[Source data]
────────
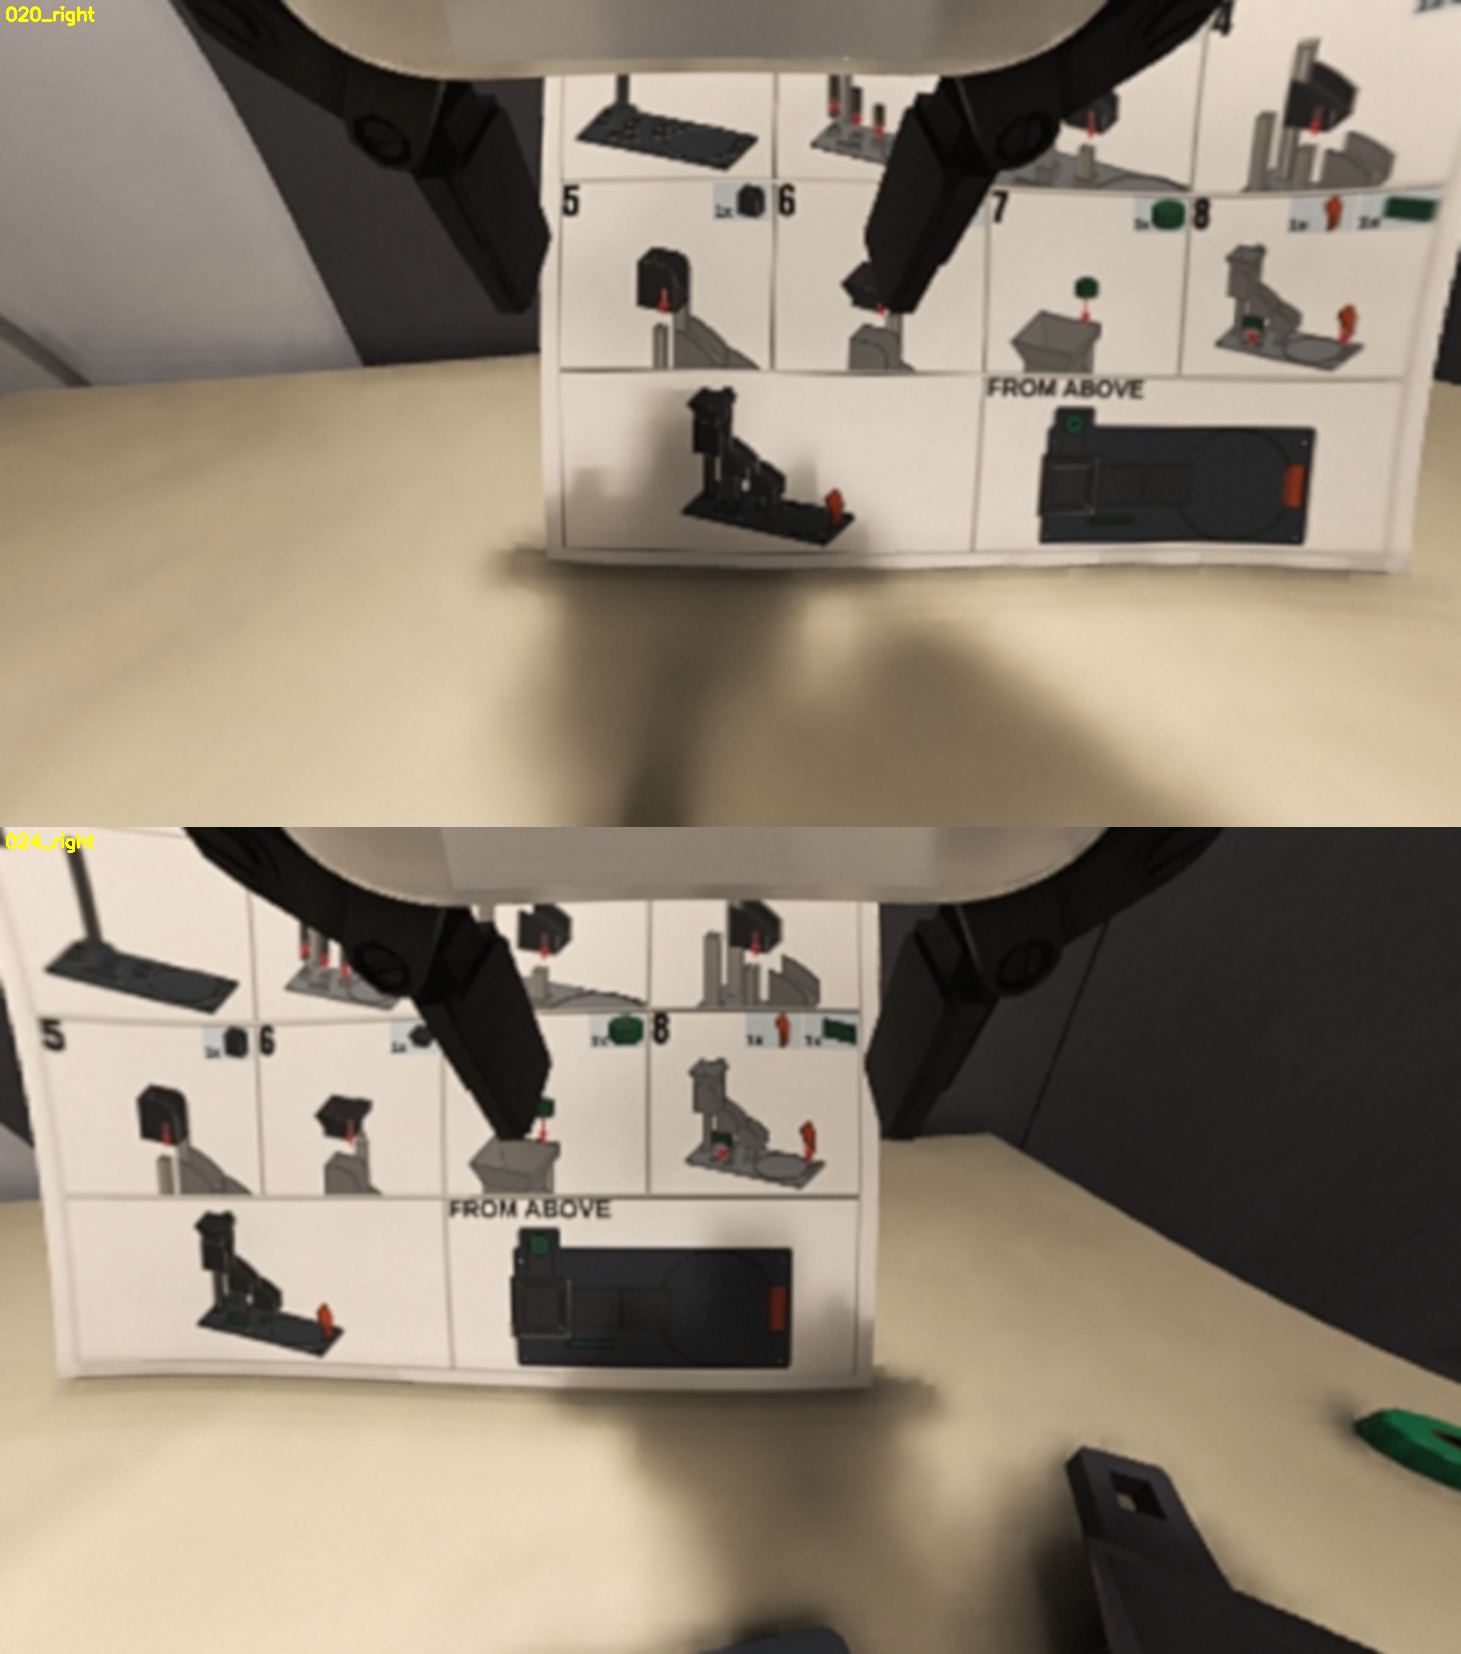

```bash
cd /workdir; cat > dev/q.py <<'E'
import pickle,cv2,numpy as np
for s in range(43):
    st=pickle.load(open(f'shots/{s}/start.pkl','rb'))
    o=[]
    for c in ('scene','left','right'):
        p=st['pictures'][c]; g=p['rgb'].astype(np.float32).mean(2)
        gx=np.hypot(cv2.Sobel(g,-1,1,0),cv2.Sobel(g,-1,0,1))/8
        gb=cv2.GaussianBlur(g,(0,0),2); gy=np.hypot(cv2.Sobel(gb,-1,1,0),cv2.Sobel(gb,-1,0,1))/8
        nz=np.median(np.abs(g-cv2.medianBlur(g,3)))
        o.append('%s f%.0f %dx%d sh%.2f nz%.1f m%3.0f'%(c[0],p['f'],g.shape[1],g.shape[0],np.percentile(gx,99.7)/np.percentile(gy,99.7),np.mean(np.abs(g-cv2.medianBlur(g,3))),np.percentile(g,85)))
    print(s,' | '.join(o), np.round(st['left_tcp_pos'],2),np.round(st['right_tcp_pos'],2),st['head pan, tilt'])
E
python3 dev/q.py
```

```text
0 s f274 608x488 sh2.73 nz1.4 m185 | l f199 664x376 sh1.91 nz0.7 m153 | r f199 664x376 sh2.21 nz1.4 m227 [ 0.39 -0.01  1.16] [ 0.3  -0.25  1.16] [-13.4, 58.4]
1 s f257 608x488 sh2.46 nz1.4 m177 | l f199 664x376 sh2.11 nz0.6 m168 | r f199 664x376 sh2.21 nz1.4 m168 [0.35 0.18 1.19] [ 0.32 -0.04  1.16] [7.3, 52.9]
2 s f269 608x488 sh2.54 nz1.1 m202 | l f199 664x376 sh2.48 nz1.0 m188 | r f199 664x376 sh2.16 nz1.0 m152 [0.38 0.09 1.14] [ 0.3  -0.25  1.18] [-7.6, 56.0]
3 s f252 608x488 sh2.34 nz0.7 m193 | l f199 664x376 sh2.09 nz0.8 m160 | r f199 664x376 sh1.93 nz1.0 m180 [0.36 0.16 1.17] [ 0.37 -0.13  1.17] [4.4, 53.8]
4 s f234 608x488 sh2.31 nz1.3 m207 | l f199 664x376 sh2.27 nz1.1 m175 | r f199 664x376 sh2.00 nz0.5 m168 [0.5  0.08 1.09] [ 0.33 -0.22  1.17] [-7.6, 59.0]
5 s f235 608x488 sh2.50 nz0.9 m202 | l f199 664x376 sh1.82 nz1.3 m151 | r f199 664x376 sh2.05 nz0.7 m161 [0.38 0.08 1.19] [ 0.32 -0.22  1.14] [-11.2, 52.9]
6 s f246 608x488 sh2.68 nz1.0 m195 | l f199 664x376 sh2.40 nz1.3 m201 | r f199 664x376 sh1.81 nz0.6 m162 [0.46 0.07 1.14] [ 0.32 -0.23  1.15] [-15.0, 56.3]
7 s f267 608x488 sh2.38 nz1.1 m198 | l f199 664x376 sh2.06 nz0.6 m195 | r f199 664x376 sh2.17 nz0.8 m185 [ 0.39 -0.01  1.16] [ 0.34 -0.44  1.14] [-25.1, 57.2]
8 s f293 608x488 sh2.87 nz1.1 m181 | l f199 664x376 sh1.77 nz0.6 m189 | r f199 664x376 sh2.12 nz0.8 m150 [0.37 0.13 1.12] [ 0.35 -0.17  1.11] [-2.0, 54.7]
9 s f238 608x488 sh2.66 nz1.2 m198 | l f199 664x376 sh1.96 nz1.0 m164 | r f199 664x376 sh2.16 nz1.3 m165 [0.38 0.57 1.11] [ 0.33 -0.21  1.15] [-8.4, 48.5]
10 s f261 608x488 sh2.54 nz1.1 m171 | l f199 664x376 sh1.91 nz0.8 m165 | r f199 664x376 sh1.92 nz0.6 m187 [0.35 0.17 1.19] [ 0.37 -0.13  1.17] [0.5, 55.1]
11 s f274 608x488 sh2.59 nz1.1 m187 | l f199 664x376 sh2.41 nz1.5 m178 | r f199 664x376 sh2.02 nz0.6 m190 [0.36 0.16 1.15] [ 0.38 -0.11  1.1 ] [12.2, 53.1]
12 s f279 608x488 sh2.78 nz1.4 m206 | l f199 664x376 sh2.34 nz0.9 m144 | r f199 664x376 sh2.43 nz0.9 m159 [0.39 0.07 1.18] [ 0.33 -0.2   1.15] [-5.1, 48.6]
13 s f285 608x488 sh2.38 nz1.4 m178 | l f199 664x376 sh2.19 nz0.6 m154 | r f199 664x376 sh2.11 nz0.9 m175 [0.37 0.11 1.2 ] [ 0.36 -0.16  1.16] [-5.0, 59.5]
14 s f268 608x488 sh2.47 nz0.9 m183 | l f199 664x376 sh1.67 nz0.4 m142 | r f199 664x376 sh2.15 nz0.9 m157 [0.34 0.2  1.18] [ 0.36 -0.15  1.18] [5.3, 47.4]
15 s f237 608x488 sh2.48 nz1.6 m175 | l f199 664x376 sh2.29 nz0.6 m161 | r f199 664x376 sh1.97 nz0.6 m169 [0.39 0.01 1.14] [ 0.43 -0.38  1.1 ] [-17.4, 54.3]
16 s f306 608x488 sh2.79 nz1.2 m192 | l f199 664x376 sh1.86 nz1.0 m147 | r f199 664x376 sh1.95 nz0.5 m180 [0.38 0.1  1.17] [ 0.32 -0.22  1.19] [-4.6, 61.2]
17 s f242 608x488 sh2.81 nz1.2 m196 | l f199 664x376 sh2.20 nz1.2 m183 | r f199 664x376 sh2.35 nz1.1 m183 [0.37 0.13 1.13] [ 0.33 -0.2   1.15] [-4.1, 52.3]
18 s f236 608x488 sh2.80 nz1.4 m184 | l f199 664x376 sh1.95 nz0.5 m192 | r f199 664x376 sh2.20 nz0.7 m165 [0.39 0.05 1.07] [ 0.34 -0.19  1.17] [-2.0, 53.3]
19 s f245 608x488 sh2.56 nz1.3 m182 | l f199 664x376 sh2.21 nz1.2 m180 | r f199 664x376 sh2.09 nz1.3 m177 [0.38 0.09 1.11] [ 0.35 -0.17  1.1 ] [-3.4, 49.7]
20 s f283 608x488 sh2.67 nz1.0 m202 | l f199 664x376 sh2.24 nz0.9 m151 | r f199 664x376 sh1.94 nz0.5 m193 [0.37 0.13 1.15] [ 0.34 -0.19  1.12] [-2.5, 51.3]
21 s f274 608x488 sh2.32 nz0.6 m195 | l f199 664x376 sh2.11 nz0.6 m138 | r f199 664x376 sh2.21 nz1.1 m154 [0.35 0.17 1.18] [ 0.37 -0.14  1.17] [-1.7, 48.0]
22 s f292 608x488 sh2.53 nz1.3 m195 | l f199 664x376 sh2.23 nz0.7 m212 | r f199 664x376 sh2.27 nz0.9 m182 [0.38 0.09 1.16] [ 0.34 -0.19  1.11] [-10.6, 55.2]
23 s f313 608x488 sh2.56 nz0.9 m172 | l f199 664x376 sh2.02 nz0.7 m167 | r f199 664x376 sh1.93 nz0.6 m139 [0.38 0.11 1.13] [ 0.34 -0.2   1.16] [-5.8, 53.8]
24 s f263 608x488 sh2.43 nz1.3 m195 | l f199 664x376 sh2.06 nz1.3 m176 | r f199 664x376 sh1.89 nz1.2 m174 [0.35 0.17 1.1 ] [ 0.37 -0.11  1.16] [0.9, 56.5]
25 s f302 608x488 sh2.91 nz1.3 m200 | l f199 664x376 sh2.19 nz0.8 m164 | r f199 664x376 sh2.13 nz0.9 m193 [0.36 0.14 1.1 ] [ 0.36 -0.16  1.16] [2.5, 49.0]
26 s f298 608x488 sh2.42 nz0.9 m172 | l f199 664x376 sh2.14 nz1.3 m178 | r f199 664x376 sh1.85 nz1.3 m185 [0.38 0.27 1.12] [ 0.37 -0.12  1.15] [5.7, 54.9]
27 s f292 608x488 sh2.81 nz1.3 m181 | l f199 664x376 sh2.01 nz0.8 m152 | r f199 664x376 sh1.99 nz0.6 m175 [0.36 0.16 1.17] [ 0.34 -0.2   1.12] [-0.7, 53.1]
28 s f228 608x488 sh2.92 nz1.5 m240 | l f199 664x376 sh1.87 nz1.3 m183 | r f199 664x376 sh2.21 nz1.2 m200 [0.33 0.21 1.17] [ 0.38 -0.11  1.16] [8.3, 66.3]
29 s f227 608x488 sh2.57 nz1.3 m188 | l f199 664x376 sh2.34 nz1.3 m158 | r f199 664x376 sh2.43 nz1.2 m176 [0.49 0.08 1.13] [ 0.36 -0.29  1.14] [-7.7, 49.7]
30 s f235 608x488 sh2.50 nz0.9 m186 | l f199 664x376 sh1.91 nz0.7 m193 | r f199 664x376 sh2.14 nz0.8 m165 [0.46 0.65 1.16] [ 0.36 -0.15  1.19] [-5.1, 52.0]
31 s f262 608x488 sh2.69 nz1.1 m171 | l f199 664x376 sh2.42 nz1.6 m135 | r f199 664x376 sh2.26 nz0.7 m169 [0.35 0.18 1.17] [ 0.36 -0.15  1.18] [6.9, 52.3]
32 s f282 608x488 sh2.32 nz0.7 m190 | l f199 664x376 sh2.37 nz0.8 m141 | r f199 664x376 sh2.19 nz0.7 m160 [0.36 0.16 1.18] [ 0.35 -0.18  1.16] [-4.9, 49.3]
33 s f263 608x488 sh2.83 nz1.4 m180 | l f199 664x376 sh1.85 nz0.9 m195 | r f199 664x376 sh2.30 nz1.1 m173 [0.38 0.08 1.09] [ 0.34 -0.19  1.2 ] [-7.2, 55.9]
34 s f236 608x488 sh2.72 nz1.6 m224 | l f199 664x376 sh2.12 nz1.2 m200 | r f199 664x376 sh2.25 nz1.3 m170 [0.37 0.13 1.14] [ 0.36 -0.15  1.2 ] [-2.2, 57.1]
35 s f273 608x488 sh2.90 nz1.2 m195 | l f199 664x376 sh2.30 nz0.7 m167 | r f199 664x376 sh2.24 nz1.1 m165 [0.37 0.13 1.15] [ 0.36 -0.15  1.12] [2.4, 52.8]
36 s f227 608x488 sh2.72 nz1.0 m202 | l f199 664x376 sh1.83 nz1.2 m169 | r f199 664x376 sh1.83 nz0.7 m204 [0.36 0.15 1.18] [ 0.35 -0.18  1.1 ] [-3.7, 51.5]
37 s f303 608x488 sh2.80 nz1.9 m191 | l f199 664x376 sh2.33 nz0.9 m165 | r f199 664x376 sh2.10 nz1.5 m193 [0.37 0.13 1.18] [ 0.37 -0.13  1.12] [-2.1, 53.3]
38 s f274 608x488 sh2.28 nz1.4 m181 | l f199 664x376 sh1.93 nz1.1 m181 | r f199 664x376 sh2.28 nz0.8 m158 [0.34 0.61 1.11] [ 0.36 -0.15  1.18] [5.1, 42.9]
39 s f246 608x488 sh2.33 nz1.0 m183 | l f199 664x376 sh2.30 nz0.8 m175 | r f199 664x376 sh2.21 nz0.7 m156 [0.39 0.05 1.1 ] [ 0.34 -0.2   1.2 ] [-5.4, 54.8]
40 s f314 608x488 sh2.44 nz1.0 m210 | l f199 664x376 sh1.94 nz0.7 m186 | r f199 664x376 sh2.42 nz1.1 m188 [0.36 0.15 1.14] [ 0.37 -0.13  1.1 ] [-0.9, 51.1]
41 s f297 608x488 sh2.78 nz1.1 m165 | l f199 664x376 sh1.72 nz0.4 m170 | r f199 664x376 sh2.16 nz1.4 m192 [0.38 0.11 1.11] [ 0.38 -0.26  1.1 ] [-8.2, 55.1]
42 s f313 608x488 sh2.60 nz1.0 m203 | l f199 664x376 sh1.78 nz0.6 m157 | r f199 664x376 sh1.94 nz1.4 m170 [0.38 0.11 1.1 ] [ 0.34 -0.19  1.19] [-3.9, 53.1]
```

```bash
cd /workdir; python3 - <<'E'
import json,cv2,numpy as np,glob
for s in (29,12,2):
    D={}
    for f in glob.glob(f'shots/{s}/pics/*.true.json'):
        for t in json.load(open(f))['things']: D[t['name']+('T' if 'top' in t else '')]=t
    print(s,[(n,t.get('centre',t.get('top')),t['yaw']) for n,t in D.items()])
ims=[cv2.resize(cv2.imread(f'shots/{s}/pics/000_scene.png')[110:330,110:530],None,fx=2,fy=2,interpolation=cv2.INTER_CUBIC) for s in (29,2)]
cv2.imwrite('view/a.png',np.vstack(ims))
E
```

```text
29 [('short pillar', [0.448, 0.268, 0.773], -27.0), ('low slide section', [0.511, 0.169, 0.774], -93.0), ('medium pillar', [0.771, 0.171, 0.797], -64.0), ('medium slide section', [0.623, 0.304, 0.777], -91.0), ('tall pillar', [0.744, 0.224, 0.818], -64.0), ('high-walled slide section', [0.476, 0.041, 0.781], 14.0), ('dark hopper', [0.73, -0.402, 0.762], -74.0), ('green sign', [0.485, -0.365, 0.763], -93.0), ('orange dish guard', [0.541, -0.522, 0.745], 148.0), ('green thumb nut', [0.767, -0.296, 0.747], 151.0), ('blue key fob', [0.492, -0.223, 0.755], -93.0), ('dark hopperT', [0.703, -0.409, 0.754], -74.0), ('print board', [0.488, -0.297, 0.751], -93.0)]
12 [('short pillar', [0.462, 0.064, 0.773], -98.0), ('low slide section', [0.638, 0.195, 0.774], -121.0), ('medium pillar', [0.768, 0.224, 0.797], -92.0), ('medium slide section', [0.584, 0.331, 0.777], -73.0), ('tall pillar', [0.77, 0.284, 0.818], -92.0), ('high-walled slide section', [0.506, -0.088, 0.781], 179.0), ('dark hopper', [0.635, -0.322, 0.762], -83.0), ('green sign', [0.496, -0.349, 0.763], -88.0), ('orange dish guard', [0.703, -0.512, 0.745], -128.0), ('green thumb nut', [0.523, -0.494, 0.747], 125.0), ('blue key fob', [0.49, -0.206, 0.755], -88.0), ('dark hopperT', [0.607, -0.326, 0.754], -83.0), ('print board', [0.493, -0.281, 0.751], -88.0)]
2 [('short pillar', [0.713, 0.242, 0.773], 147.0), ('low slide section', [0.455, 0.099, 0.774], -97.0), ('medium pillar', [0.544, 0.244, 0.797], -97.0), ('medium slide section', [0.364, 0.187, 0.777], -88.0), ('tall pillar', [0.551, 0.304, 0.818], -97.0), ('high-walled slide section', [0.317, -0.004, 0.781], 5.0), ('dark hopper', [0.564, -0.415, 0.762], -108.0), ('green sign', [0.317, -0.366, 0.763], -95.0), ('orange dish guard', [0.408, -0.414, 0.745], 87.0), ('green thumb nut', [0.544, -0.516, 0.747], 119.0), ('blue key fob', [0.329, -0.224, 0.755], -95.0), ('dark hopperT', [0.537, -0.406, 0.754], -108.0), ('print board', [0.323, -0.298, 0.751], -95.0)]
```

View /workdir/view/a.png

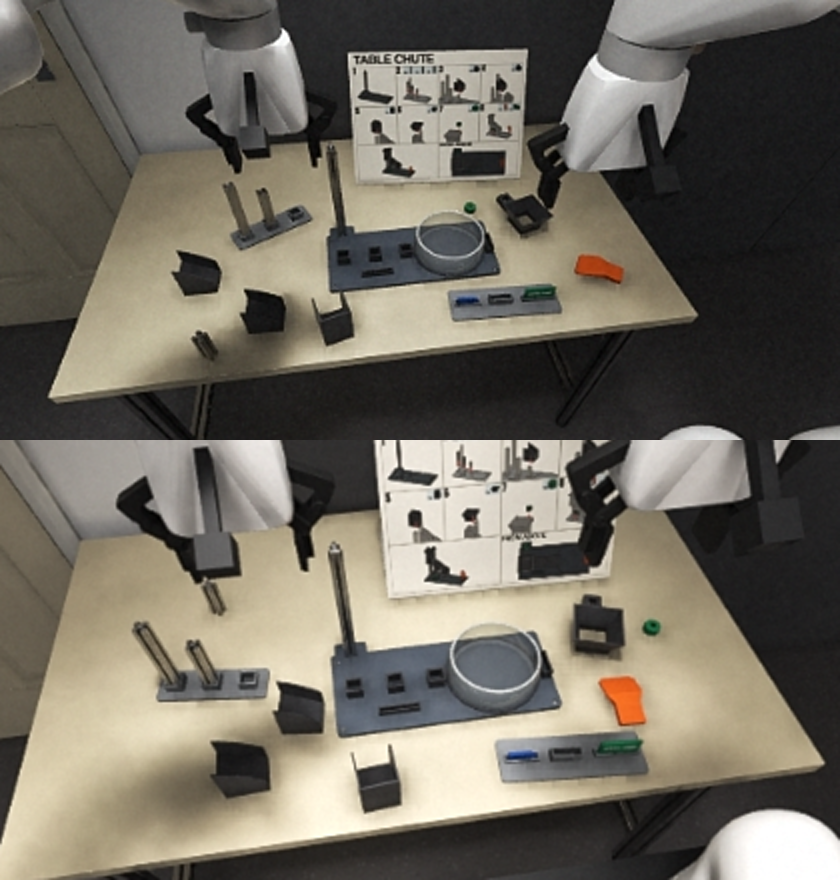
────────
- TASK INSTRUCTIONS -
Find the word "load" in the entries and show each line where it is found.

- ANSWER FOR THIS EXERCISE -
    st=pickle.load(open(f'shots/{s}/start.pkl','rb'))
        for t in json.load(open(f))['things']: D[t['name']+('T' if 'top' in t else '')]=t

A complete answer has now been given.